At a recent Search Engine conference, Google’s Matt Cutts, head of search spam, announced that although Panda algorithm changes were no longer being announced, Panda is still being updated on a monthly basis, with most updates being rolled out over 10 days each month.
These rolling updates seem to be causing havoc amongst search engine results, although the reduced communication from Google is making it unclear whether recent drops are part of ongoing Panda updates, or whether they’re part of the new Penguin update, which Google launched at the end of last month.
Broad-Based Ranking Drops
Whatever the name of the update, it’s fairly clear that recent changes to Google’s ranking algorithms are causing drops across the board, with large numbers of sites being hit.
Webmasters from around the world are commenting on drops in both rankings and website traffic, and the comments about the latest updates are not complimentary.
Confusion Over Google Updates
Another factor that’s contributing to the anguish of the webmasters is the fact that Google is steadily becoming less and less communicative about the changes they’re making.
Although they provide a very basic outline, saying, for example, that they’re looking at spam-like queries, or that their link analysis will become more sophisticated, or that they will try and identify site authority in determining rankings, but they don’t tell anybody what they’ll be looking for, or at.
Google’s Latest Announcement
In the middle of last month, Matt Cutts announced several upcoming changes to Google’s SEO policies over “the next few months” which you can see here: Upcoming Google Changes
However, as already mentioned, while comprehensive in the generalities, the specifics are (perhaps understandably) rather short. And it’s the lack of information that is really bothering people.
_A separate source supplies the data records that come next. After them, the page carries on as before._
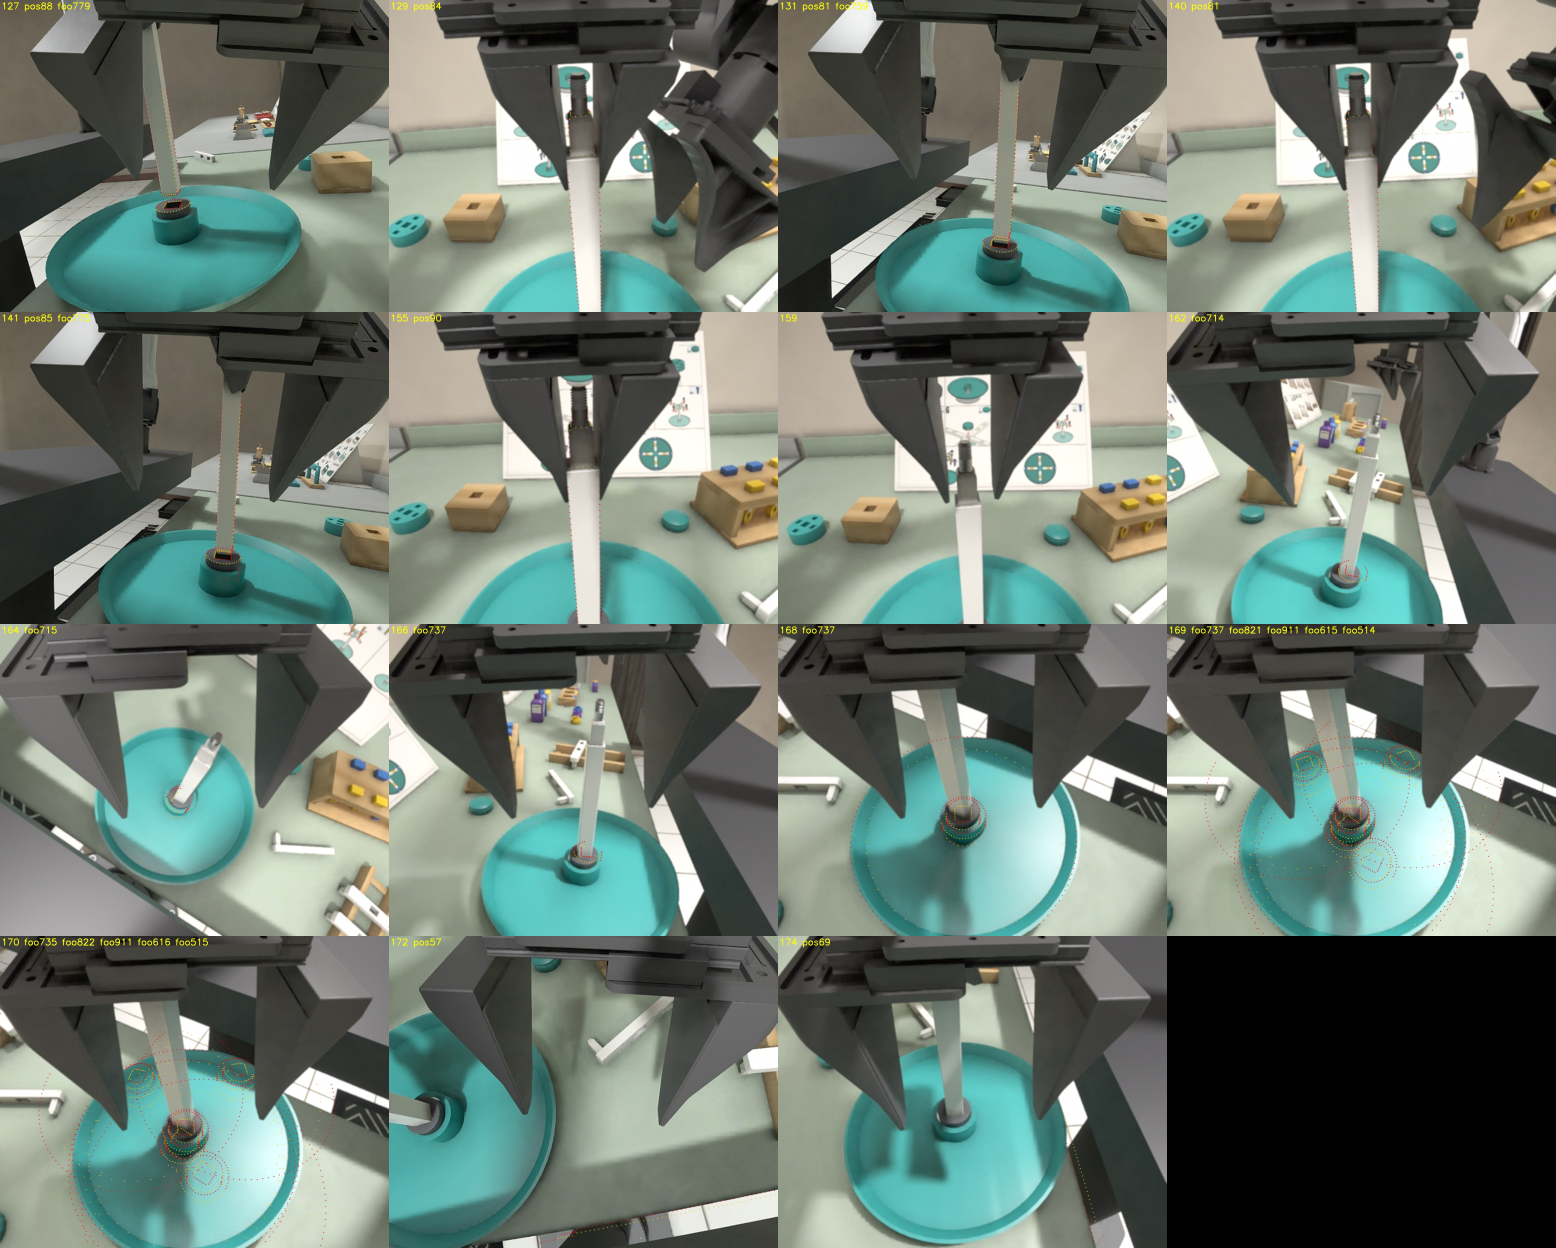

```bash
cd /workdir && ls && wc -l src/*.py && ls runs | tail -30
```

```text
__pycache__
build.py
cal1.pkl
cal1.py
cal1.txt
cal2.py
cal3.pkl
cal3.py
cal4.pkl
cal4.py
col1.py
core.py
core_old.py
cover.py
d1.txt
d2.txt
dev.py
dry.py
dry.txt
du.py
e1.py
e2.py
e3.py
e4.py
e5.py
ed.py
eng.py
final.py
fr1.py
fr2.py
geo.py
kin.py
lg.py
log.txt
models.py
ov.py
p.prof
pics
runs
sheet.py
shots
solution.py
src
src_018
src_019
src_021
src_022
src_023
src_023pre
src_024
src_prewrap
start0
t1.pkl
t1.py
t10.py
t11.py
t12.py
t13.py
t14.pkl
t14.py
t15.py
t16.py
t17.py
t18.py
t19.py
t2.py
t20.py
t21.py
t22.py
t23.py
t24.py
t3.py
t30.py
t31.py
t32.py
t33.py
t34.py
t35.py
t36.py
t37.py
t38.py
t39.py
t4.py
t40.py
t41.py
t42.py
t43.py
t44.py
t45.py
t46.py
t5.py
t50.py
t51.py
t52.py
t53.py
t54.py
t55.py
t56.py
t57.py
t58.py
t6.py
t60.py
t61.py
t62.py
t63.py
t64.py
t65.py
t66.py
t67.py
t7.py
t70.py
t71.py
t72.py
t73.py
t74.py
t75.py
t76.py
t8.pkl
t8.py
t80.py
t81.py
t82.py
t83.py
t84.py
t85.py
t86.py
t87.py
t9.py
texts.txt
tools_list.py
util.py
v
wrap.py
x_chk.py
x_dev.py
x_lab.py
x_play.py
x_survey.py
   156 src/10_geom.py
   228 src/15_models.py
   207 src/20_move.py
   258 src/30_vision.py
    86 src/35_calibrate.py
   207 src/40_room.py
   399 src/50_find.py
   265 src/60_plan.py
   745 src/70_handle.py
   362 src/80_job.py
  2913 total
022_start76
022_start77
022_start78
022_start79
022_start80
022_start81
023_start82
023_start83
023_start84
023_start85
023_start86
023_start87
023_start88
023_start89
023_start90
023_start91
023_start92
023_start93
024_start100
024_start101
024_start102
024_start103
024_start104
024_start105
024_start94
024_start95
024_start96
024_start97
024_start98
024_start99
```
The vast majority of complaints about the latest updates seem to stem from the fact that nobody can work out what is causing them.
Rankings and traffic are falling for sites carefully following Google’s own best practice guidelines, and with no information, and no recourse, there’s nothing that site owners or agencies can do except wait for the latest updates to shake out, and begin re-analysing their strategies.
Speculation so far ranges from Google making mistakes in these latest changes to the algorithms, to a deliberate move on the part of Google to try and push people away from SEO, and towards Google Ads, their paid advertising platform.
In the meanwhile, all any of us can do is wait for the results to settle down, and start trying to find out what changed, what works, and what Google has thrown out.